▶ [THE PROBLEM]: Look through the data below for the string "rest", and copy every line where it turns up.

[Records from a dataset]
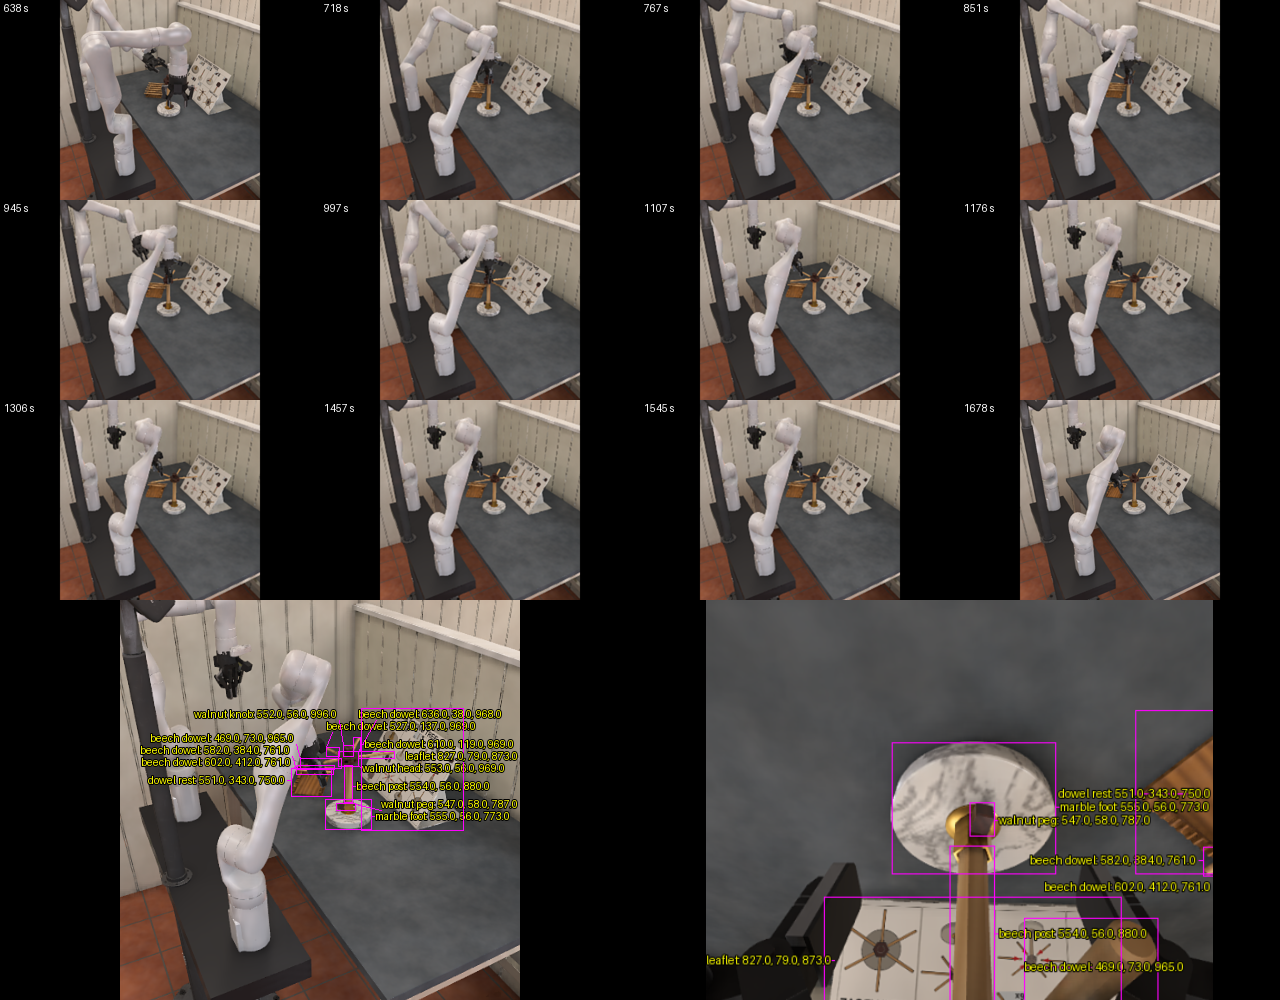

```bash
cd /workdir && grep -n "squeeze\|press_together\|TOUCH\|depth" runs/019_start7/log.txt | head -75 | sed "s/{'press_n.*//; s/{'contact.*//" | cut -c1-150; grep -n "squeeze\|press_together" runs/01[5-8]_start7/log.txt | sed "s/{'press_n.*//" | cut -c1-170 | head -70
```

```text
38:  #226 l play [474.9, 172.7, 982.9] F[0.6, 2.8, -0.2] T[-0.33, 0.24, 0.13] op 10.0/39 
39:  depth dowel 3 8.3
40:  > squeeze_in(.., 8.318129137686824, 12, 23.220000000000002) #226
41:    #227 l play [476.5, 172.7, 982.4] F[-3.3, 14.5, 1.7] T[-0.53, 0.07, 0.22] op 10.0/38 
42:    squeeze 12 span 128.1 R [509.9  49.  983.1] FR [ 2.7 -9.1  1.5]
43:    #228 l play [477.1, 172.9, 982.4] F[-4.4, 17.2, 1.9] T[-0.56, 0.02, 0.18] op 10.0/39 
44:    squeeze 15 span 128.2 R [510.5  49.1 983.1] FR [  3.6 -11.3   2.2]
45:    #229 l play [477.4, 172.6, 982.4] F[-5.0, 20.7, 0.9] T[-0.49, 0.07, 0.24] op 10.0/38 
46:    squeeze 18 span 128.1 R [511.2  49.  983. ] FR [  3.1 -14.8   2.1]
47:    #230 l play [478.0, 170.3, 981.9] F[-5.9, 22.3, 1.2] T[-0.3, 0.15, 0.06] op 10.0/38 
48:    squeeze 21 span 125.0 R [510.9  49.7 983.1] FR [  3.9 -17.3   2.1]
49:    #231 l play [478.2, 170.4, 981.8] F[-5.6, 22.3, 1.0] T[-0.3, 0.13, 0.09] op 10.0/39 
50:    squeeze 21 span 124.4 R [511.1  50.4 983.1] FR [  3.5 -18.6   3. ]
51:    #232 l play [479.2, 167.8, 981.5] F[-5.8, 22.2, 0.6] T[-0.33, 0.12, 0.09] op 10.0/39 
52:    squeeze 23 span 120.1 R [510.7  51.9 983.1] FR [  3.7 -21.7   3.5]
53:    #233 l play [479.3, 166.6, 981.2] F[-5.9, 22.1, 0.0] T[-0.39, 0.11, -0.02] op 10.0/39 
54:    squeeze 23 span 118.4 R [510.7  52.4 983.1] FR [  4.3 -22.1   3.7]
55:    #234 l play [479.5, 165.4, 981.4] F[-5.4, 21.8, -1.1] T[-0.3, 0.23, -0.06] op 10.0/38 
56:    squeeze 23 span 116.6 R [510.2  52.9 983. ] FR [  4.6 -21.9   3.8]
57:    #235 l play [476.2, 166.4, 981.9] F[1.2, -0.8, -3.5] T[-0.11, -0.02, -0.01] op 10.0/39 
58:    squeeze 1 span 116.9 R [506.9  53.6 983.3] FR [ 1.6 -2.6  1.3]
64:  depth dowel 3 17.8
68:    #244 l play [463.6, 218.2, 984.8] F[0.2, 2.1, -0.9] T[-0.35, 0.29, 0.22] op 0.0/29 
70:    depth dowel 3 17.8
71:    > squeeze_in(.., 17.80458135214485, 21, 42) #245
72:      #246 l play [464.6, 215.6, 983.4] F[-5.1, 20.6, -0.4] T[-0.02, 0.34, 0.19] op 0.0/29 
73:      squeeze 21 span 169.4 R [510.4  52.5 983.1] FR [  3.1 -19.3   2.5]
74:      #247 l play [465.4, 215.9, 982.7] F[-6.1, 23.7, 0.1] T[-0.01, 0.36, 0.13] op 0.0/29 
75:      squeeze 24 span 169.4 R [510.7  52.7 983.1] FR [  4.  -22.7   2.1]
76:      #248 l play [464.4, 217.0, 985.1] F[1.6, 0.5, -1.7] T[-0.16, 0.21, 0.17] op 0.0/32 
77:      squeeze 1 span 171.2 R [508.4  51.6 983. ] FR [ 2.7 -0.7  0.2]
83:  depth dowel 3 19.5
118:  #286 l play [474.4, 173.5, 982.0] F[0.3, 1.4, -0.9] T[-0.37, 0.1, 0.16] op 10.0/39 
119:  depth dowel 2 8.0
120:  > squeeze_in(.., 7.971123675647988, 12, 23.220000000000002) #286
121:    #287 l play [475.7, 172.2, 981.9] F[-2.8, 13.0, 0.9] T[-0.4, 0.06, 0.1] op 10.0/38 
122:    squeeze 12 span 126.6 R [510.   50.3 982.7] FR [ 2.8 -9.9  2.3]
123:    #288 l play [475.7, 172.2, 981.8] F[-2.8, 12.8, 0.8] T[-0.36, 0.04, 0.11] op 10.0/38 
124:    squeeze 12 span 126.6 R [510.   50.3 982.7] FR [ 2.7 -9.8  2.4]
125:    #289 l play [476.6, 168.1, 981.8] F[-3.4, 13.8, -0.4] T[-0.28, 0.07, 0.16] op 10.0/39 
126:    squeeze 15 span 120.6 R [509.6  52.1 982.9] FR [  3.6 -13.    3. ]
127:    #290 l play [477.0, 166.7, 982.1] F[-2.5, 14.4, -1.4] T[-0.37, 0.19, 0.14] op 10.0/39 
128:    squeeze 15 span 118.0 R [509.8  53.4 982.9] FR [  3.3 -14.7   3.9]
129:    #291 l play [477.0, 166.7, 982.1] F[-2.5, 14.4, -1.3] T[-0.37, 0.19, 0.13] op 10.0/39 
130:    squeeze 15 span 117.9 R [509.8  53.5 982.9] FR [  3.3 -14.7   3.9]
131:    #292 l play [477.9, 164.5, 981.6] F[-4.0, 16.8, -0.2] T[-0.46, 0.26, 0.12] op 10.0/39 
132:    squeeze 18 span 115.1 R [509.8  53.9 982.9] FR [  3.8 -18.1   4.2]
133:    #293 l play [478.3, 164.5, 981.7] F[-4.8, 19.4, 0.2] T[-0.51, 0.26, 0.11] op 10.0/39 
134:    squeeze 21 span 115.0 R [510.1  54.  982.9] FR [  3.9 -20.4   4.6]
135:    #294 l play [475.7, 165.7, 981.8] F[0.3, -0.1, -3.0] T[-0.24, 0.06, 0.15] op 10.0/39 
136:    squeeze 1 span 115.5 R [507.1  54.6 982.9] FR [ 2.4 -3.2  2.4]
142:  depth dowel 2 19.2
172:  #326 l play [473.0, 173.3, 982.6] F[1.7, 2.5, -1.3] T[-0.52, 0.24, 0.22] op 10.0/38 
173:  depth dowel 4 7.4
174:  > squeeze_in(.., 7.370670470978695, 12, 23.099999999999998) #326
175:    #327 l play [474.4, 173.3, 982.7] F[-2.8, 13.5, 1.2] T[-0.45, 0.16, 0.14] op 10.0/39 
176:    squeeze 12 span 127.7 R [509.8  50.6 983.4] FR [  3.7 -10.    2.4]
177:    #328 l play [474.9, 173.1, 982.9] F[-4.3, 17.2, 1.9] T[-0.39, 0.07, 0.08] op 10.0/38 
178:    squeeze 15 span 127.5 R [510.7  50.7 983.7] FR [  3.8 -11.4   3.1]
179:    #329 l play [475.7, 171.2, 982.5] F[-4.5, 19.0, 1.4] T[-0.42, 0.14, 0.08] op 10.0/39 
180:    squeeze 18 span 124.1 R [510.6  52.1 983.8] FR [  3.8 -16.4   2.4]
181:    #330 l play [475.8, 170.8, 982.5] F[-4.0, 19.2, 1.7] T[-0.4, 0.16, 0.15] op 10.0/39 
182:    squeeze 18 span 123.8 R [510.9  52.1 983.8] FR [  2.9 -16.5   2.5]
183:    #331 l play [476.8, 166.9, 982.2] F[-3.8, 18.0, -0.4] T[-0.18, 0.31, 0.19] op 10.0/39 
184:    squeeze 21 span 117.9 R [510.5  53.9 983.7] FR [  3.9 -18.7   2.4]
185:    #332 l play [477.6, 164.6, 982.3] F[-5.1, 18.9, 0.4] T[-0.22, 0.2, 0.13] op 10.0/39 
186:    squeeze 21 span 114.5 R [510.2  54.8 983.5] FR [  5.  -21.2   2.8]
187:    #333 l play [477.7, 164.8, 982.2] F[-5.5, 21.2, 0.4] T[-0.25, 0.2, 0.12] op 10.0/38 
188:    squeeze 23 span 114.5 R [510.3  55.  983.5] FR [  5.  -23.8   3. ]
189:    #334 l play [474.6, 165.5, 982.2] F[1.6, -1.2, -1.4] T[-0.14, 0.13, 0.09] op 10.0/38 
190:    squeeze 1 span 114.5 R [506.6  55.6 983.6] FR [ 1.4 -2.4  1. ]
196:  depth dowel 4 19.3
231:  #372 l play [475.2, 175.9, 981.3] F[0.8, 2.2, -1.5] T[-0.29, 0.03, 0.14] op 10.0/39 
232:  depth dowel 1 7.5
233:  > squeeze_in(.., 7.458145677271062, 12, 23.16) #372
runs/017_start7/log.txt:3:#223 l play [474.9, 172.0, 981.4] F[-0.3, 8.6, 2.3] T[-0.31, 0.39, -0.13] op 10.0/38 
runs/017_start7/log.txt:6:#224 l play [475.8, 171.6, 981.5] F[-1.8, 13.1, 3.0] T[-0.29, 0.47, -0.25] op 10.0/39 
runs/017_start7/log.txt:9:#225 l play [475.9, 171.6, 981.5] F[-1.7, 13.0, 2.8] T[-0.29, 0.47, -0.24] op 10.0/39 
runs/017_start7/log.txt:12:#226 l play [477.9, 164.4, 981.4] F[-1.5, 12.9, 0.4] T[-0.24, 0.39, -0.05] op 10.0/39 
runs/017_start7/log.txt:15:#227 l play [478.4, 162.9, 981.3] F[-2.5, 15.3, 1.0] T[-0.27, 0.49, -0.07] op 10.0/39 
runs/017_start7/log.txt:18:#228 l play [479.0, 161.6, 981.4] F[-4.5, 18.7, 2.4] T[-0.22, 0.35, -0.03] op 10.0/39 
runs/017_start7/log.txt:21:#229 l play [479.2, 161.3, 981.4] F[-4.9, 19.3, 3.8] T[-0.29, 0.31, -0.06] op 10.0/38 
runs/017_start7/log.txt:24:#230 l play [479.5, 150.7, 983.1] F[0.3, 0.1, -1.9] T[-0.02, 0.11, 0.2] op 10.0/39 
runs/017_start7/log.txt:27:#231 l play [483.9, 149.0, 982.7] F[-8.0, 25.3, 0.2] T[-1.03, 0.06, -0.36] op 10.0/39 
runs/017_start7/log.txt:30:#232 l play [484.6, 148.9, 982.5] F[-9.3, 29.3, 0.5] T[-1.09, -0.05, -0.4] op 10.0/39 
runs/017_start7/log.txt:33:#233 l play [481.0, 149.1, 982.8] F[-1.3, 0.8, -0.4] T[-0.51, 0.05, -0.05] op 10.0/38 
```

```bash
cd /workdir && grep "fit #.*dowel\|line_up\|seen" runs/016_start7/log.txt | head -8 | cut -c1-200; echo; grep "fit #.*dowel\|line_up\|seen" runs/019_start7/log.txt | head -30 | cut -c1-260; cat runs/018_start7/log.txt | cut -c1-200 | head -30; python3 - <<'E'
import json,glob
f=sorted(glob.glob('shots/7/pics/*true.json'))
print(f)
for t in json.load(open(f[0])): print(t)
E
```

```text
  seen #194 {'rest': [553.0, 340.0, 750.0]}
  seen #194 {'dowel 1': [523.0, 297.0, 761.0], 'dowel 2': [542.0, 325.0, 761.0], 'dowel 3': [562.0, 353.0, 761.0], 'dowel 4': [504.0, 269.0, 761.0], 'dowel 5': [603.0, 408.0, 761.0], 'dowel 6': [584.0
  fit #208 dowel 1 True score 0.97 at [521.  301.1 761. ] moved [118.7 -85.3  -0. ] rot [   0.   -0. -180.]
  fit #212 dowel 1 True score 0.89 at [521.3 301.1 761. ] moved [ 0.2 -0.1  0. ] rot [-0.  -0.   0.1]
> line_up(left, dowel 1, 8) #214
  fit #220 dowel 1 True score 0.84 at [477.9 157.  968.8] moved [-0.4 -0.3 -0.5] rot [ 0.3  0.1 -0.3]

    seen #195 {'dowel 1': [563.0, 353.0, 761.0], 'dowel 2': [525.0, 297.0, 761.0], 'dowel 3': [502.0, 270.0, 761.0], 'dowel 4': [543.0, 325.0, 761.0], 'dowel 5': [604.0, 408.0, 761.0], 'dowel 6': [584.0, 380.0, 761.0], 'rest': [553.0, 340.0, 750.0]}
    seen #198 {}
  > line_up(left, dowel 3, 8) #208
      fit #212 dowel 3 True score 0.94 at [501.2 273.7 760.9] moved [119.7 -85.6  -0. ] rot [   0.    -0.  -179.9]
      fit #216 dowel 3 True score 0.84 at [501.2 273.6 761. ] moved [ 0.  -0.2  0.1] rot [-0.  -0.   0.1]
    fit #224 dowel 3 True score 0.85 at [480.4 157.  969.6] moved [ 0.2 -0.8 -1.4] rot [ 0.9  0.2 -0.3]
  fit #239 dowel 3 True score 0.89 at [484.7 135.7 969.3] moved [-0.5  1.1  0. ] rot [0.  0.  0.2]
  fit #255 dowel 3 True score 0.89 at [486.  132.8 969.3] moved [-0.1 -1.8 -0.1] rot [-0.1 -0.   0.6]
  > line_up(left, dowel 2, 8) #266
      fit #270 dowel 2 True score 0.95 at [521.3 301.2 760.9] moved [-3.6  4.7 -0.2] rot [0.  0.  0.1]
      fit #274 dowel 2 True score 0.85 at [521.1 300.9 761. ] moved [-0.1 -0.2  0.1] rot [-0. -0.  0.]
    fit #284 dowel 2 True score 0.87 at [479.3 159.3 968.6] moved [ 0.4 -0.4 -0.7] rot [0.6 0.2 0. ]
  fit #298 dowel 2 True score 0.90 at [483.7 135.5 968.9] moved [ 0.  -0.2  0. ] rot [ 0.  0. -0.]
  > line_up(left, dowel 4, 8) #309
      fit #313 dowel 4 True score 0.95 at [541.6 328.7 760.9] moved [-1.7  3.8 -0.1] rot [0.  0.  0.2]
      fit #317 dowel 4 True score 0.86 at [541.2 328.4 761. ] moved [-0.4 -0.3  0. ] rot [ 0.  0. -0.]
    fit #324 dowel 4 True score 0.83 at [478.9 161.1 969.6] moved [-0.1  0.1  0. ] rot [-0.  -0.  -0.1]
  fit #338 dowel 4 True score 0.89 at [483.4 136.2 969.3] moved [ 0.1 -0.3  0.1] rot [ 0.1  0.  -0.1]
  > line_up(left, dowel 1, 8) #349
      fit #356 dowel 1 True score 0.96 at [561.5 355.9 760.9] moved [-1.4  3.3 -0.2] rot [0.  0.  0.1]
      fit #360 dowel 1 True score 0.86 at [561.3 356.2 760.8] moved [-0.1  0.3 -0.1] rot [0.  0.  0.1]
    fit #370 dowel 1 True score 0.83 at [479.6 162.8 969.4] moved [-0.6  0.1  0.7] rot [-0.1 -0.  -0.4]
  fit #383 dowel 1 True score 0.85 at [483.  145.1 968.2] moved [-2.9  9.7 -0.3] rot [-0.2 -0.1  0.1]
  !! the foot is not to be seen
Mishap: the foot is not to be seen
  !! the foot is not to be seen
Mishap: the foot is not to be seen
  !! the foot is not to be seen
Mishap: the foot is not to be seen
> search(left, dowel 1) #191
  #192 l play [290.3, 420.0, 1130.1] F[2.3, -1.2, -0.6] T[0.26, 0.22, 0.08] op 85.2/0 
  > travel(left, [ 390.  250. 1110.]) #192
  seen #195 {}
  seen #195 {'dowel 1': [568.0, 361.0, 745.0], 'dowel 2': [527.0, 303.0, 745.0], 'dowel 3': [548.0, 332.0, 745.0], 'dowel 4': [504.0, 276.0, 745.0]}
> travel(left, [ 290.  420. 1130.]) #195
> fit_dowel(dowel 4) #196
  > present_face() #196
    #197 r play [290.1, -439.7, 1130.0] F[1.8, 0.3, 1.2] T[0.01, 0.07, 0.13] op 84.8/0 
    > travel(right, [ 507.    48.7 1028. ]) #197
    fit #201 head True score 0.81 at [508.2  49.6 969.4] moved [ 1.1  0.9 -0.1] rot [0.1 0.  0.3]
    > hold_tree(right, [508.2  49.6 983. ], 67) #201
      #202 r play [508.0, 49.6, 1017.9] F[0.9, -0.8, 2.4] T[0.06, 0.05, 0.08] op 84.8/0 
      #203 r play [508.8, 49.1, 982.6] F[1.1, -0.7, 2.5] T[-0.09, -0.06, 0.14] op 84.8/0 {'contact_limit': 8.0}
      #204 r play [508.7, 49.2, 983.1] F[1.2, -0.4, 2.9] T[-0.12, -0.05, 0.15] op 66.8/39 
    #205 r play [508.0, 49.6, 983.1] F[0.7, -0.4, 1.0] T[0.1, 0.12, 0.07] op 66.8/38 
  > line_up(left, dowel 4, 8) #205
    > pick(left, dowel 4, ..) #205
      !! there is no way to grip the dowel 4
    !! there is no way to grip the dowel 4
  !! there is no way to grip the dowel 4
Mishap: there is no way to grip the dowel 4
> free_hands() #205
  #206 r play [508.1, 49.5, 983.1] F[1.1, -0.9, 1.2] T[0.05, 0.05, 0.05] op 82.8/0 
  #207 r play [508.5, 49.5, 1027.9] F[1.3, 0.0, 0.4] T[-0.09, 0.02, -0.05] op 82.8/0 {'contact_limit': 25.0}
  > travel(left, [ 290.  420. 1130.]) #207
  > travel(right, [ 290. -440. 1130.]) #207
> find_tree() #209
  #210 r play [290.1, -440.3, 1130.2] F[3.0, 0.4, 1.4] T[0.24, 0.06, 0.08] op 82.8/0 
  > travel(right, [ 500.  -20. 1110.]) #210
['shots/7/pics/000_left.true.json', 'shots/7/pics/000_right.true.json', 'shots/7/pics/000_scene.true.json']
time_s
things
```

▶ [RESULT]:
  seen #194 {'rest': [553.0, 340.0, 750.0]}
    seen #195 {'dowel 1': [563.0, 353.0, 761.0], 'dowel 2': [525.0, 297.0, 761.0], 'dowel 3': [502.0, 270.0, 761.0], 'dowel 4': [543.0, 325.0, 761.0], 'dowel 5': [604.0, 408.0, 761.0], 'dowel 6': [584.0, 380.0, 761.0], 'rest': [553.0, 340.0, 750.0]}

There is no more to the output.